I believe any performance issues are likely Bionic specific. So first I'd like to understand what performance issues you see that require assembly implementations and cannot be optimized in the Bionic fortify implementation. Which functions specifically, and Arm or AArch64?

well, "bionic specific" is "all 3 billion Android devices", so it's not a bad use of your time :-)

i don't really care about arm32 any more (it's hard to justify much work there, as everyone's busily trying to move to arm64), and in fact haven't cleaned up all the historical SoC-vendor-supplied assembler there. arm64 on the other hand is (as of this week; we'd missed a couple, perhaps because this bug stalled) now fully using code from [the most recent tagged release] from this repository.

A quick look in Bionic shows that fortify.cpp has many slow byte loops rather than calling strlen or memcpy. It even places fortify checks inside critical loops! It creates complex functions which need to push/pop callee-saves and allocate stack rather than just using tailcalls (both to error functions and the underlying string function). There is also overuse of ifuncs and interworking veneers in Bionic when they are unnecessary.

those horror shows are actually the best examples of the "we don't really have a good way to implement this one without custom assembler" functions. (though if you have specific ways to improve the C implementations that generate better code without breaking them, i'm all ears for that too.)

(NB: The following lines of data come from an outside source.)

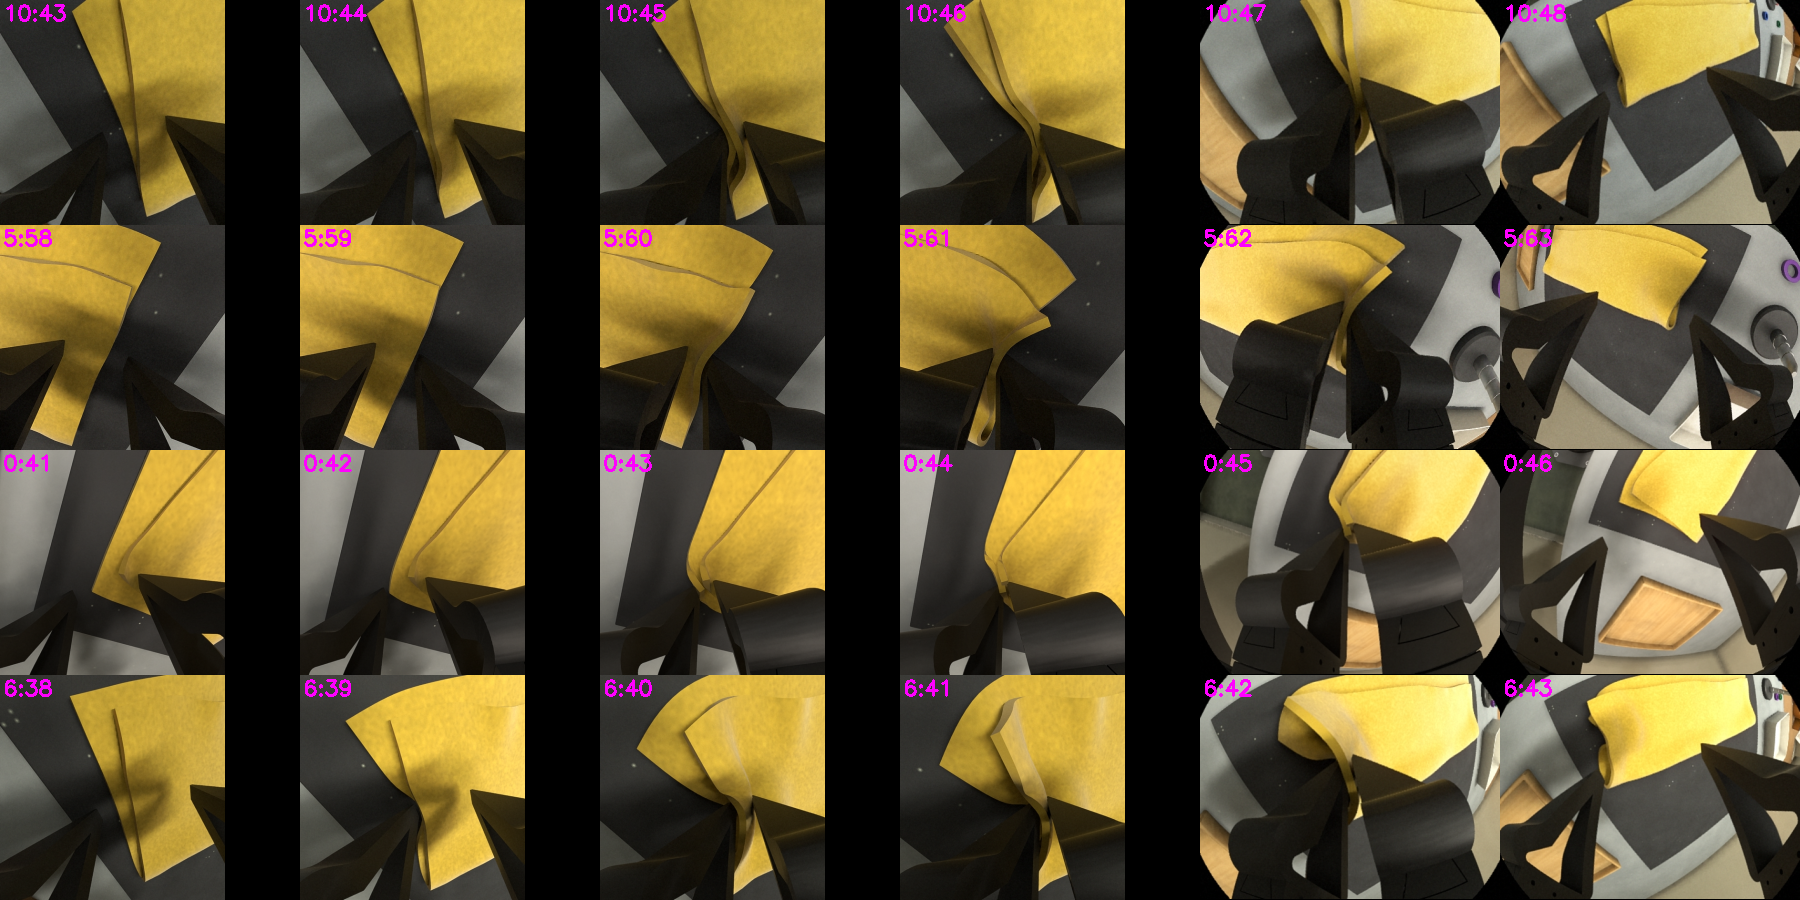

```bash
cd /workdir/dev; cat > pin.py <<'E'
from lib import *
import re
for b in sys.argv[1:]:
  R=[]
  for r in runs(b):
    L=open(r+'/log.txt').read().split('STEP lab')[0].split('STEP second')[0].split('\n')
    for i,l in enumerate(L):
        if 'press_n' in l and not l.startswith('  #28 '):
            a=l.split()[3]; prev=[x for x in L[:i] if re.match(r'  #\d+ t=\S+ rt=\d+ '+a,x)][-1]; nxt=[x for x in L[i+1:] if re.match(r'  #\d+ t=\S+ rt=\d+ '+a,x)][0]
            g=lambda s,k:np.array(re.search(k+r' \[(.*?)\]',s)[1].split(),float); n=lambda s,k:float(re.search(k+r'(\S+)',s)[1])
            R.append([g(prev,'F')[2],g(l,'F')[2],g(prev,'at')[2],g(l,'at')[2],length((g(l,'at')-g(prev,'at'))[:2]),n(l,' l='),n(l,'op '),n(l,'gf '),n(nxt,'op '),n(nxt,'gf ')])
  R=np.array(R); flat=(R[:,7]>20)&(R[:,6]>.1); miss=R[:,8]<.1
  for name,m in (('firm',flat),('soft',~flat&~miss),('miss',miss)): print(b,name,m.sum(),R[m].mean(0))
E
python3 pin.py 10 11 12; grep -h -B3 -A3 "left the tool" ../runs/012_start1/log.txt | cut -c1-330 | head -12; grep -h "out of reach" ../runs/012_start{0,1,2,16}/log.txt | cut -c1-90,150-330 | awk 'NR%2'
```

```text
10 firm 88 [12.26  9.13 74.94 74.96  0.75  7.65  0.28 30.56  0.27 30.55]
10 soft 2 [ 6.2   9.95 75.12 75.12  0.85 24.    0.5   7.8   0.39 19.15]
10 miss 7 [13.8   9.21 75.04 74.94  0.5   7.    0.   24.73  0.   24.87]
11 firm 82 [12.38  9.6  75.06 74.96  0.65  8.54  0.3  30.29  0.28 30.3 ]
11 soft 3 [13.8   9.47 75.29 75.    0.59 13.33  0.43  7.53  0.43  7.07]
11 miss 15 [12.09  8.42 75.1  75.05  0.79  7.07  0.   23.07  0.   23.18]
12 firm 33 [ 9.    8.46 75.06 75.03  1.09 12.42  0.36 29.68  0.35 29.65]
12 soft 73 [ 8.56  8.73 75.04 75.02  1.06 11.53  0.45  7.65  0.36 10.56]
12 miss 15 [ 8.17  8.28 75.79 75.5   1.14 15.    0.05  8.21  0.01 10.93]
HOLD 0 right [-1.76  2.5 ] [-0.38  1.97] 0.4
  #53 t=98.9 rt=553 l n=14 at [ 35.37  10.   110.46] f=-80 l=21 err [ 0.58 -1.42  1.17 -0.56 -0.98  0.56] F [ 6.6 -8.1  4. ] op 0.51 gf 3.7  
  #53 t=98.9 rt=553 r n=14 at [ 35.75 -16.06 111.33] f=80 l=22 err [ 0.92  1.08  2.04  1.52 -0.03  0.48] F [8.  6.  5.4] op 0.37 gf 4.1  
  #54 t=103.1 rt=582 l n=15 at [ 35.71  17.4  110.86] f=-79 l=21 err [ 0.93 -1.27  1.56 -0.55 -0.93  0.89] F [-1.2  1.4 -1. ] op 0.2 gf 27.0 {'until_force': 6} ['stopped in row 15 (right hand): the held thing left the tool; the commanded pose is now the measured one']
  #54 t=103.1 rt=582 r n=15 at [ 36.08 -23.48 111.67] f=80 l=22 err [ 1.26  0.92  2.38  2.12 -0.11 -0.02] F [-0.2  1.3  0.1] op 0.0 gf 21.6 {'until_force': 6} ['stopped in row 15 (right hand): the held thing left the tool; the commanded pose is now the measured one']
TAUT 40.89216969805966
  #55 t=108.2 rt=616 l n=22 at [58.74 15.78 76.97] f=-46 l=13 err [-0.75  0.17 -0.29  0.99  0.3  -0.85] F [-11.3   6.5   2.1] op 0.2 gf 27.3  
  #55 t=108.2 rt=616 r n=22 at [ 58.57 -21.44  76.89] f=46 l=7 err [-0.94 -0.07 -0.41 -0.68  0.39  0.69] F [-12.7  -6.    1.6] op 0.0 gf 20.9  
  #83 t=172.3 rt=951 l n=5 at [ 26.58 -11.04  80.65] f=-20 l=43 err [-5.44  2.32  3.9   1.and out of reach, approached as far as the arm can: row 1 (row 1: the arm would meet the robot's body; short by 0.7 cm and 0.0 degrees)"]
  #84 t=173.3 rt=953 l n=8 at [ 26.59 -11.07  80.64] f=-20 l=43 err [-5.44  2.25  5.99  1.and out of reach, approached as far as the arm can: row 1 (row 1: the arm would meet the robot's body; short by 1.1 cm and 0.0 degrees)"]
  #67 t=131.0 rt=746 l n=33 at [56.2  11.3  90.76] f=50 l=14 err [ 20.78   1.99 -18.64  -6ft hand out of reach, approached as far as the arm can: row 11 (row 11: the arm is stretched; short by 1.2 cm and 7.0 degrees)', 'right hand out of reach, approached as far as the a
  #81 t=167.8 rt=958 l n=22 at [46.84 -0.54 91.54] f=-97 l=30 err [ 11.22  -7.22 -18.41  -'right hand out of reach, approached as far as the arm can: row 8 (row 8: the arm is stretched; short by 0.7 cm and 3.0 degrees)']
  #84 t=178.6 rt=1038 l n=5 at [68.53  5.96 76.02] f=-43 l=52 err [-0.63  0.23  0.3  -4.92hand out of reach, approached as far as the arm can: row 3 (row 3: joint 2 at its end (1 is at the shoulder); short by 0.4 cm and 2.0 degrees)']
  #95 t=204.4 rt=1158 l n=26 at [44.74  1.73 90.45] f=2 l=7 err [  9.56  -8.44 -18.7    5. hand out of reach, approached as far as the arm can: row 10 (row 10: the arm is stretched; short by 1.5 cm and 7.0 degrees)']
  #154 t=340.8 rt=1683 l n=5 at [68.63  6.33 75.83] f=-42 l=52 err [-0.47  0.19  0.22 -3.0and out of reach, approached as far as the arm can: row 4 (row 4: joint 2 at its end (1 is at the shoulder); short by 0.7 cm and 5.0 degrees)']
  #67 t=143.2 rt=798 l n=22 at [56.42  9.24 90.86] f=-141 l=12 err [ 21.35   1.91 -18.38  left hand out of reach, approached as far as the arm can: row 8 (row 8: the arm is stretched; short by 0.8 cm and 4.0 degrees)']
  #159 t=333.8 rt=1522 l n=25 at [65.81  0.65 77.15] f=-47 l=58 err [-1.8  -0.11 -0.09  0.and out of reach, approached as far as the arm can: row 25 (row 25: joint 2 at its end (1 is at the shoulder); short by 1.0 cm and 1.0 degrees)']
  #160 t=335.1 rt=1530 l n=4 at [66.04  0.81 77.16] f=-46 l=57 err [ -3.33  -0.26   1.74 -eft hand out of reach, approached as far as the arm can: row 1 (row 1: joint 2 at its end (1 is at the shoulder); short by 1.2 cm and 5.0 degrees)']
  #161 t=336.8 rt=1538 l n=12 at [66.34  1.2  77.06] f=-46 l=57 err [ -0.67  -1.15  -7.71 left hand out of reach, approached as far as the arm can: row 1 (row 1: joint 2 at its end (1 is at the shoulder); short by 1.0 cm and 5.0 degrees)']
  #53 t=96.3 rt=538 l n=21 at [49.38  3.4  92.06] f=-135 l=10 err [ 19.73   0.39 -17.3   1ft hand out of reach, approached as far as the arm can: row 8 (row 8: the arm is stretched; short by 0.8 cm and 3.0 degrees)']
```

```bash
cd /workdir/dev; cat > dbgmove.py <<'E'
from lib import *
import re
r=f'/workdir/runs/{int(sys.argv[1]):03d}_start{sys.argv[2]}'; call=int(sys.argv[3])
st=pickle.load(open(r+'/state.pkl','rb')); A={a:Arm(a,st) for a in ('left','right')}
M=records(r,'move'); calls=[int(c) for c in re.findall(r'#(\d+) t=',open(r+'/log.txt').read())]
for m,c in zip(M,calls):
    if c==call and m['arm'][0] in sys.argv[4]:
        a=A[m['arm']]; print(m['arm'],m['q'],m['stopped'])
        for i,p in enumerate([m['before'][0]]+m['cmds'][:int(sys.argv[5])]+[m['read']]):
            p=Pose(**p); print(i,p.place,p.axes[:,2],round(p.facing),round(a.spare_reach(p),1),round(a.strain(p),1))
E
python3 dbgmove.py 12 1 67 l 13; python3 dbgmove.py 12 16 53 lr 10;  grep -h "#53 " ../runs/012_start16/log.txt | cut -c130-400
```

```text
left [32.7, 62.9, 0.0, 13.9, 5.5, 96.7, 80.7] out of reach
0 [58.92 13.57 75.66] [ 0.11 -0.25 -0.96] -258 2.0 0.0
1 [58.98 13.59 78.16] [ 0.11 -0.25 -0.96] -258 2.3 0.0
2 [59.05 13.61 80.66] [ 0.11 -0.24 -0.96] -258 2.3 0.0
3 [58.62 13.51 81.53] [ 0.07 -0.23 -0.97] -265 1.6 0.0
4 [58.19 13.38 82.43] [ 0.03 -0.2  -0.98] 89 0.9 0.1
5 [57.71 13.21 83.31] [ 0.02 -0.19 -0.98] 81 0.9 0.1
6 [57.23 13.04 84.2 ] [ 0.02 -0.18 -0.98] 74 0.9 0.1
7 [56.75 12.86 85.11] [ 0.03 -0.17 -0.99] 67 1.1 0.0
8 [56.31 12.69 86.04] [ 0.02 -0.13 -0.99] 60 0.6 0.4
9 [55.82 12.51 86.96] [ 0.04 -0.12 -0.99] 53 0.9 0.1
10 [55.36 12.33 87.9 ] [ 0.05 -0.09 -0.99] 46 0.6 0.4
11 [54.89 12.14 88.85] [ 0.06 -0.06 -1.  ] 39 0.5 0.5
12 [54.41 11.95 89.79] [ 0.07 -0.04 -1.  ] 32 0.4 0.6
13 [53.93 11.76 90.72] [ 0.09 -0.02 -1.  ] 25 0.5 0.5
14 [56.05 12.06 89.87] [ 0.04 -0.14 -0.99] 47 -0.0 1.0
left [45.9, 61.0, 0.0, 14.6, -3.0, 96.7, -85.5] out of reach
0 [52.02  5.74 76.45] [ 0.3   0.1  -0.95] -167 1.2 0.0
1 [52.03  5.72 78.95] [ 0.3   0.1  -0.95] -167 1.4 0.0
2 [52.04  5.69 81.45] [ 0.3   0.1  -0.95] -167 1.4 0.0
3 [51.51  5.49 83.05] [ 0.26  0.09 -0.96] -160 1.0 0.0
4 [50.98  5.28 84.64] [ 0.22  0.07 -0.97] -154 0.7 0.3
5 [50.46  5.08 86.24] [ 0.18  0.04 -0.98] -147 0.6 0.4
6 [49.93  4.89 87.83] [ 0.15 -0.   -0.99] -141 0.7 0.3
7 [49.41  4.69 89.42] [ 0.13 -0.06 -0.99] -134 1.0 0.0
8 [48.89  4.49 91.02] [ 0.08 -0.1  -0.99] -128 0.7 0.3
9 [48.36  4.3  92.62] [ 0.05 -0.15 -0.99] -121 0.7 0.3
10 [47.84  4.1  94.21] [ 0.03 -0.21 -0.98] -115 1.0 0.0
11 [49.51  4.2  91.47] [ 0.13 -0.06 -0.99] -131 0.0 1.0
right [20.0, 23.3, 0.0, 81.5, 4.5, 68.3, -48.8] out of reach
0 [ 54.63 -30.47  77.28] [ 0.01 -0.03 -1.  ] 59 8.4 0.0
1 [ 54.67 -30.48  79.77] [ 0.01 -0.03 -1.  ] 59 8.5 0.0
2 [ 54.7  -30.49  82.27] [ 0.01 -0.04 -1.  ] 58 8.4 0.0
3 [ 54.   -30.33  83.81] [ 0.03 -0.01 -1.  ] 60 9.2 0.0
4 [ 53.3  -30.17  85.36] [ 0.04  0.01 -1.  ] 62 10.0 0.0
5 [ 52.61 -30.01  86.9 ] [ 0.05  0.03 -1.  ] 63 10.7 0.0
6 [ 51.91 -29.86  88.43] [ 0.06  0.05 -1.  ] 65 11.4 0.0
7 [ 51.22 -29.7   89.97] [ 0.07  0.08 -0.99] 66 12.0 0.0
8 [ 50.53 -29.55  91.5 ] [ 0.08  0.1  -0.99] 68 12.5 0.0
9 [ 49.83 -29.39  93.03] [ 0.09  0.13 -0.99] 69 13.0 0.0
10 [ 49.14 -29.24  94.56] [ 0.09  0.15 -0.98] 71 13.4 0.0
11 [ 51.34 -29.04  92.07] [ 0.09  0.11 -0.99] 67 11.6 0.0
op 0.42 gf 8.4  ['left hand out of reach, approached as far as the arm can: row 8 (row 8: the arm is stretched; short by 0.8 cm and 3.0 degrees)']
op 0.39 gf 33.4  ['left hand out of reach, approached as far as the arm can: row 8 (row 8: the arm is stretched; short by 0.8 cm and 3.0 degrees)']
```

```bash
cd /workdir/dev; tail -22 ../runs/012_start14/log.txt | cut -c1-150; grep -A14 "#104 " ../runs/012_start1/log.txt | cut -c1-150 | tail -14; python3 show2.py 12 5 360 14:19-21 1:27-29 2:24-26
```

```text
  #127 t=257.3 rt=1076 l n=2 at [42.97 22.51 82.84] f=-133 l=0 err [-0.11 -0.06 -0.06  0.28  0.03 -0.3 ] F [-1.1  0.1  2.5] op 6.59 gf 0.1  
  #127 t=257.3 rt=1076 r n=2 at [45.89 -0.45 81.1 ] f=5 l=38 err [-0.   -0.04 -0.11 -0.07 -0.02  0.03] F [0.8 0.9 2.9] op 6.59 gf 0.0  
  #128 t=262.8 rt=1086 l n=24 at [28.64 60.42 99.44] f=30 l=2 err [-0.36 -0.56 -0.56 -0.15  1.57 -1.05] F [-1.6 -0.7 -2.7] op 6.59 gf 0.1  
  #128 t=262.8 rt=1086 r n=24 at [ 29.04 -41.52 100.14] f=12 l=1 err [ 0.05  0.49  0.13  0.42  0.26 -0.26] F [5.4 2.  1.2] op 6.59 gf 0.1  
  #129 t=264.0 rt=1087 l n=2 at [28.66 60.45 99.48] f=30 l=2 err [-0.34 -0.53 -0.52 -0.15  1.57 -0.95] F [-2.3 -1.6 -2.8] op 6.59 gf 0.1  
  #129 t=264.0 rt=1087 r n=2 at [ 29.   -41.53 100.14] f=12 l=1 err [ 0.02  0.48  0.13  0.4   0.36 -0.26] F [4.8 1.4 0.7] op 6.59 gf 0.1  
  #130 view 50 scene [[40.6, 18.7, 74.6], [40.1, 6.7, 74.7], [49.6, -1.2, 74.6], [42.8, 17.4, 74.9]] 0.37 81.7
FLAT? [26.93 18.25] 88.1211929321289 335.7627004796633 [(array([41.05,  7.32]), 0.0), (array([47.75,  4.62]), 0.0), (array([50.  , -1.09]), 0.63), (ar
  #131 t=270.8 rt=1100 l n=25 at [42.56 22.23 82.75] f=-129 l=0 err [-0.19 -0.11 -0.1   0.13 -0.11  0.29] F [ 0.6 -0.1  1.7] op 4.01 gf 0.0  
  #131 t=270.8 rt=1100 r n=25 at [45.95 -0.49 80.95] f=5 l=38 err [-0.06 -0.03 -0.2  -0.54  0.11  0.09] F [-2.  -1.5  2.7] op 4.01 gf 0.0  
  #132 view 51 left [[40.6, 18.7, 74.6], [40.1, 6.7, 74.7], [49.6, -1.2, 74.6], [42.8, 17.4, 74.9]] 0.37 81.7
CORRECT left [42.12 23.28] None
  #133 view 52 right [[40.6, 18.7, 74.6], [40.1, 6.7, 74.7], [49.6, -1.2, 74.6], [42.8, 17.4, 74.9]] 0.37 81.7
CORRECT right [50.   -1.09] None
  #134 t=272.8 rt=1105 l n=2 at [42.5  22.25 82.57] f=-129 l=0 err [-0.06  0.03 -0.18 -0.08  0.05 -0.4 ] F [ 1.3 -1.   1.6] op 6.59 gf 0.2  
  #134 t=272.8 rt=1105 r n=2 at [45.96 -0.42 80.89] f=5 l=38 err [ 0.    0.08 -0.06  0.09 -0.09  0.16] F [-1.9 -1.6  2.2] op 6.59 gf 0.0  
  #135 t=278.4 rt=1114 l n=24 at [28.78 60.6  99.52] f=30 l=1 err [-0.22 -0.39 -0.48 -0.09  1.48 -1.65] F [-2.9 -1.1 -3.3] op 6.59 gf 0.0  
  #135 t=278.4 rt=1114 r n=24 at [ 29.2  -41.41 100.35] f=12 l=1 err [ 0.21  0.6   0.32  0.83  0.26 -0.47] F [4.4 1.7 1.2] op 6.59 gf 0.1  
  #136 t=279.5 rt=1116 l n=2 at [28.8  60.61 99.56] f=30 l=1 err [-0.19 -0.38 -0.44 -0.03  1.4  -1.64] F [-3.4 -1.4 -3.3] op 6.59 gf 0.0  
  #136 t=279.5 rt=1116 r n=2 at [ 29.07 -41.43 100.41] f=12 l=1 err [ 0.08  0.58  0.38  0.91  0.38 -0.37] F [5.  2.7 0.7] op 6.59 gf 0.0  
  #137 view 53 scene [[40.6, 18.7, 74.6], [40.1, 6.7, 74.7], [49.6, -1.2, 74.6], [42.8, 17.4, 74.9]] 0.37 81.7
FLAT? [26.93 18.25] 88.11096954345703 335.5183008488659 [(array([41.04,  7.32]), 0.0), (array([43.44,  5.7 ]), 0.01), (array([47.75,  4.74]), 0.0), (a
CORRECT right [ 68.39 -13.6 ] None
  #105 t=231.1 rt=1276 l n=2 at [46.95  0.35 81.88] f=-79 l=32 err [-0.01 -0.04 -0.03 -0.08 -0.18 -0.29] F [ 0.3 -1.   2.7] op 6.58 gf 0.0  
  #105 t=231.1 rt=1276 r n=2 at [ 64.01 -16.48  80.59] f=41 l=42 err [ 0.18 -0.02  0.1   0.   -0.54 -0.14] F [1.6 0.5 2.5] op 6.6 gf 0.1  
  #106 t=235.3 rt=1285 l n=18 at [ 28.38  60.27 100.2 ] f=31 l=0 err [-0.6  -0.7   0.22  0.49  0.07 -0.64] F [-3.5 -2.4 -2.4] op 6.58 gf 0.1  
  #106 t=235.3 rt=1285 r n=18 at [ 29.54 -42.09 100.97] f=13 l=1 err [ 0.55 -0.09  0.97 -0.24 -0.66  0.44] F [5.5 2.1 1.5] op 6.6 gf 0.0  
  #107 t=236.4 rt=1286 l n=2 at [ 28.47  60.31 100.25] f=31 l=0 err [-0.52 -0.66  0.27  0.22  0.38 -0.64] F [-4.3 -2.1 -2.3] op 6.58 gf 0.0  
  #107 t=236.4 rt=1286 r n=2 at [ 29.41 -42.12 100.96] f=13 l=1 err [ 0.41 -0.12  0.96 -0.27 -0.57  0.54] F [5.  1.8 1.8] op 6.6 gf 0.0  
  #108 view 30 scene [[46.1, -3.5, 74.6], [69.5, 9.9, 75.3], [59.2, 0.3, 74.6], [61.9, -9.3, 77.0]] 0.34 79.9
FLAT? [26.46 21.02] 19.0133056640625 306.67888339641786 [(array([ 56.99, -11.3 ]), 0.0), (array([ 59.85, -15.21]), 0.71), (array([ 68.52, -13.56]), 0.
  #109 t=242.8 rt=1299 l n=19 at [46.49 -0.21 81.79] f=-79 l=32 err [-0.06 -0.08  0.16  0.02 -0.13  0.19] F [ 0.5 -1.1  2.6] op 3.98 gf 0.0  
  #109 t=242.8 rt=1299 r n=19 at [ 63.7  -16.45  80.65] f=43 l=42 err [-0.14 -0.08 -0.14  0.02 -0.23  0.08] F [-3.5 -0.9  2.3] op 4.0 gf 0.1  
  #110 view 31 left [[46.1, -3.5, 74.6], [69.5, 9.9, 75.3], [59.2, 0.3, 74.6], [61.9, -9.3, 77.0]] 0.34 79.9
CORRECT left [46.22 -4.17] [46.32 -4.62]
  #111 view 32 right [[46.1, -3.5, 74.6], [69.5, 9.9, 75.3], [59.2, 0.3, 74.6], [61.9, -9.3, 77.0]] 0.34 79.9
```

for the stuff that matters the most such as memset, we historically had a memset_chk that was just the comparison and a jump to the failure code (which is in C because "who cares?"), which would then fall through to the SoC vendor's assembler. right now we have https://cs.android.com/android/platform/superproject/+/master:bionic/libc/arch-arm64/string/__memset_chk.S which is "probably fine", though obviously we could save that branch on every memset if this was in the arm-optimized-routines code.

but, yes, there is an open high-level question of "does dynamic profiling show we end up in the horror show routines often?" and i don't think anyone has that data. (but that does sound like something Arm might want to look at, since fortify is always on for all Android devices.)

Most of the simple _chk implementions can and should be inlined in the compiler. This avoids all overheads since you can now optimize the check at each callsite.

we do that already. that's what all the cruft in the headers is for. you only end up calling the actual _chk functions if you don't know the values until runtime.

But even when they are not inlined, most _chk functions should not be more than a compare and branch without creating a stack frame or going through ifuncs or interworking veneers.

aye, but someone needs to do that work, and as long as we can't fall through, we end up needing a branch in the non-failure case too.

Note many generic string functions are also slow, eg. strcat uses 2 slow byte-by-byte loops instead of the obvious strlen+strcpy. I think this should be fixed before considering adding an assembler implementation! I see many __strcat_chk.S and __strcpy_chk.S files (which appear mostly identical copies - why?), but is there any evidence they are actually improving performance over a decent C implementation?

afaict, everything in this paragraph refers to the old arm32 cruft. i've just been ignoring it because i agree that that's not worth anybody's time. (and nor is the disruption of switching it over to arm-optimized-routines.)